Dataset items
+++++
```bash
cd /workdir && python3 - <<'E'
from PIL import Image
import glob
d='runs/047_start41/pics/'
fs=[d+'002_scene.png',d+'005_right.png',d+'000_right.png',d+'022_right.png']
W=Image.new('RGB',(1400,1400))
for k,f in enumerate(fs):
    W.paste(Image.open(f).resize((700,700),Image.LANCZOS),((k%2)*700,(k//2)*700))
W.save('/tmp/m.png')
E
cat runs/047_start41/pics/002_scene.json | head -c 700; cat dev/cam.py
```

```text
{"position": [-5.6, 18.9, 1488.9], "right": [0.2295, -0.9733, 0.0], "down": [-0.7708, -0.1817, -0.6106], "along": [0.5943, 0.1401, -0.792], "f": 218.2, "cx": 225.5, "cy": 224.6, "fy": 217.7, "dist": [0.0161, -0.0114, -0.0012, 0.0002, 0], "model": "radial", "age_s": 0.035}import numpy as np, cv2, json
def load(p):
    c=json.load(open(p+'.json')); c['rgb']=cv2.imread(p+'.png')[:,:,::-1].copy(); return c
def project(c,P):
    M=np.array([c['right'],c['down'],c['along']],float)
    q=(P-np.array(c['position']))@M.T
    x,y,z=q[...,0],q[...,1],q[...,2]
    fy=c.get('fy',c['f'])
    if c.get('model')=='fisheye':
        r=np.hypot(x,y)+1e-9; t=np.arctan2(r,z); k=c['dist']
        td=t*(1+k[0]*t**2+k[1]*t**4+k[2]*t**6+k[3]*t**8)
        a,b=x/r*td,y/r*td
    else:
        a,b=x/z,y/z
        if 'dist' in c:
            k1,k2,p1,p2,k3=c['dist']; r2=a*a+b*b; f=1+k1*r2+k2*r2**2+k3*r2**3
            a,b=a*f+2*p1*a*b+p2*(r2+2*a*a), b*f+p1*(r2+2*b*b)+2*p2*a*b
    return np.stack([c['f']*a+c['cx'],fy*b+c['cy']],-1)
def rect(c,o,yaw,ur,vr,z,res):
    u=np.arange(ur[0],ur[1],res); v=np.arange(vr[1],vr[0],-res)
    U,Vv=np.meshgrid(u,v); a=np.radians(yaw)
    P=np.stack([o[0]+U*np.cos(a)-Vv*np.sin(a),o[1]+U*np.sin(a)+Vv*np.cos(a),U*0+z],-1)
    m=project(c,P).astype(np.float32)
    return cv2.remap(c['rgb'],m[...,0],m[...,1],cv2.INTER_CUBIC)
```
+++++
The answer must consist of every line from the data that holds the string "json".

cat runs/047_start41/pics/002_scene.json | head -c 700; cat dev/cam.py
{"position": [-5.6, 18.9, 1488.9], "right": [0.2295, -0.9733, 0.0], "down": [-0.7708, -0.1817, -0.6106], "along": [0.5943, 0.1401, -0.792], "f": 218.2, "cx": 225.5, "cy": 224.6, "fy": 217.7, "dist": [0.0161, -0.0114, -0.0012, 0.0002, 0], "model": "radial", "age_s": 0.035}import numpy as np, cv2, json
    c=json.load(open(p+'.json')); c['rgb']=cv2.imread(p+'.png')[:,:,::-1].copy(); return c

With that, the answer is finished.